Robbie Hill

Personal information
- Full name: Robert John Hill
- Born: 1 February 1954 (age 72) Gore, Southland, New Zealand
- Batting: Right-handed
- Bowling: Right-arm medium
- Relations: John Hill (father)

Domestic team information
- 1976/77–1989/90: Otago

Career statistics
| Competition | First-class | List A |
| Matches | 9 | 5 |
| Runs scored | 93 | 10 |
| Batting average | 9.30 | 10.00 |
| 100s/50s | 0/0 | 0/0 |
| Top score | 36 | 7* |
| Balls bowled | 644 | 171 |
| Wickets | 7 | 5 |
| Bowling average | 35.71 | 28.80 |
| 5 wickets in innings | 0 | 0 |
| 10 wickets in match | 0 | 0 |
| Best bowling | 4/55 | 2/23 |
| Catches/stumpings | 5/– | 0/– |
- Source: CricInfo, 21 April 2022

= Robbie Hill =

New Zealand cricketer

Robert John Hill (born 1 February 1954) is a New Zealand former cricketer. He played nine first-class and five List A matches for Otago between the 1976–77 and 1989–90 seasons.

Hill was born at Gore in Southland in 1954, the son of John Hill who had played cricket for Southland and Otago in the 1950s and 60s. Like his father, Robbie Hill played most of his senior cricket for Southland, becoming the first player to play 100 two- or three-day games for the side, and taking part in 36 challenge matches for the Hawke Cup between 1974–75 and 1991–92. He later had senior coaching roles in Southland cricket for more than 20 years.

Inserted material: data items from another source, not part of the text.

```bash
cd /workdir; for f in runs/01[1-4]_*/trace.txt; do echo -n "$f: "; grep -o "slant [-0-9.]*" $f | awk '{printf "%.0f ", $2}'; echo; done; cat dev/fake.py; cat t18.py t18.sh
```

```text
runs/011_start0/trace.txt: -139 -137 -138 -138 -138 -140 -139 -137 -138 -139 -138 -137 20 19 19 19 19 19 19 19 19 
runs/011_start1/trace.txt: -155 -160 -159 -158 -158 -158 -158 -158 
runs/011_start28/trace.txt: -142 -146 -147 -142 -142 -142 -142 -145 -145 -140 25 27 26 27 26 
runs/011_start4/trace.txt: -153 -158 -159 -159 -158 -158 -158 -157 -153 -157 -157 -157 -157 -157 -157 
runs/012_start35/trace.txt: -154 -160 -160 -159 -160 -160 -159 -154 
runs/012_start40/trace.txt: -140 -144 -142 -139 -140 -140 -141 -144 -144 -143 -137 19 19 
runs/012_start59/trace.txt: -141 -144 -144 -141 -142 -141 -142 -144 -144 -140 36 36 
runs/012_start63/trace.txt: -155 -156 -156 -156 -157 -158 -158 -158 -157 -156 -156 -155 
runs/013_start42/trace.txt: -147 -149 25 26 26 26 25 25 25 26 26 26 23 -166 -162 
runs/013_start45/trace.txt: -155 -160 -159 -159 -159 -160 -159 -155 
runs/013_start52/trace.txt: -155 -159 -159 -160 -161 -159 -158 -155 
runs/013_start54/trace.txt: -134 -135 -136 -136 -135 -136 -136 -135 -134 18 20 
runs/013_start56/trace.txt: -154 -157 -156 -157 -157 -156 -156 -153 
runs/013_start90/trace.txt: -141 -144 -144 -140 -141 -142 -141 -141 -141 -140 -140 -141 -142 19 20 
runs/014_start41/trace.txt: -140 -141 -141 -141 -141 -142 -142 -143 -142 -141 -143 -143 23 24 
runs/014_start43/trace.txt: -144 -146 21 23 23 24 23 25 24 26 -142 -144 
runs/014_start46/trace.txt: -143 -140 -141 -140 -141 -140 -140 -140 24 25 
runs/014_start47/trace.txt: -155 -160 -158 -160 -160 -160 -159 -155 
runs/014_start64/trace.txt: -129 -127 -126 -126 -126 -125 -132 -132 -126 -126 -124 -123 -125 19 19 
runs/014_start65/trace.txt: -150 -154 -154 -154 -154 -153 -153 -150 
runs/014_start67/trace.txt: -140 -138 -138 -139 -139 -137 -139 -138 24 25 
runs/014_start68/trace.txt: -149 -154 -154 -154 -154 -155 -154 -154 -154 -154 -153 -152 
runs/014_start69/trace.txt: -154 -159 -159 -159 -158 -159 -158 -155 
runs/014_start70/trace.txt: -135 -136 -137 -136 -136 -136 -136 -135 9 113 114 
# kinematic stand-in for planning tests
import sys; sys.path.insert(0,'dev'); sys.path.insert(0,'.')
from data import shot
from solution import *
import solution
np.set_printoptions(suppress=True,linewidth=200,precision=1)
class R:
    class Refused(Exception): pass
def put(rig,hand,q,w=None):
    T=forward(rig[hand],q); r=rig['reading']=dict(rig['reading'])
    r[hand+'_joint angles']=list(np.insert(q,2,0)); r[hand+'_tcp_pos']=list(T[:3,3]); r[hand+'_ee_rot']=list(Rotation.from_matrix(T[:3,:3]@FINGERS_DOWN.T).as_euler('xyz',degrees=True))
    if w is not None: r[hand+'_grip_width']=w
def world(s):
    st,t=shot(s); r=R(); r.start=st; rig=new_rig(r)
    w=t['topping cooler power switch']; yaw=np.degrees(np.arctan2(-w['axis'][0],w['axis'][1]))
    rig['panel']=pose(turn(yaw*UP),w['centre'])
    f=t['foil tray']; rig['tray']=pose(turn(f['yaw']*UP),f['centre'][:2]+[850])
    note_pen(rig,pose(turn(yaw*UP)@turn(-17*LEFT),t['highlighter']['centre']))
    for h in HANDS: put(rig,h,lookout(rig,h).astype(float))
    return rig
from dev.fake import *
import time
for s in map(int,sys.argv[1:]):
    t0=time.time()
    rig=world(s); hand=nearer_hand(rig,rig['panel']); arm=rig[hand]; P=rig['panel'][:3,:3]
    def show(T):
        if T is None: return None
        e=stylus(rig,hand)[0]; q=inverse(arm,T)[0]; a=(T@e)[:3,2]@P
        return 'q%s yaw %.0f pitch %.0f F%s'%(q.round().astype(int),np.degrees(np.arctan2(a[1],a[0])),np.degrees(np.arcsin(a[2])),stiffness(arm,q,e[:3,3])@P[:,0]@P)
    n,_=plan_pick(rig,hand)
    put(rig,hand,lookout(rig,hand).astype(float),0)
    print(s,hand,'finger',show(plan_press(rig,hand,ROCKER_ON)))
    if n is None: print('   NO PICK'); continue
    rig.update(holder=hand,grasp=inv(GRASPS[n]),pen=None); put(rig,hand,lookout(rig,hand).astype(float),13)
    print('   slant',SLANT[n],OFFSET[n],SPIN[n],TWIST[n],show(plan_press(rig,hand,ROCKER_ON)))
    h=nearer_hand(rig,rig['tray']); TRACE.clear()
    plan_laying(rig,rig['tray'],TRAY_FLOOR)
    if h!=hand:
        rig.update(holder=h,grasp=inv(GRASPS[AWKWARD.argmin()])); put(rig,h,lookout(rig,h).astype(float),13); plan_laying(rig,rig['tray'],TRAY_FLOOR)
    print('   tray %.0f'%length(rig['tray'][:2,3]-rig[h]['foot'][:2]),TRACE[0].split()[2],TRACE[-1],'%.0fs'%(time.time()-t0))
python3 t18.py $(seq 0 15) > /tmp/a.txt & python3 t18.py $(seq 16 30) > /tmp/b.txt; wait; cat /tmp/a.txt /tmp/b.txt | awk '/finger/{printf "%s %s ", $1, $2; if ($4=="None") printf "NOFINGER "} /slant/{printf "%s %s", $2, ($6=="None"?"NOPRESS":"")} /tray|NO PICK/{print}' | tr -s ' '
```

After playing for Otago age-group sides in the early 1970s, Hill made his first-class debut for the team during the 1976–77 season. He made nine first-class appearances for Otago, the last coming in January 1980; he took seven first-class wickets. After making his List A debut in 1976–77, Hill did not play again in the format for Otago until he made three appearances during the 1985–86 season. His final appearance came four seasons later.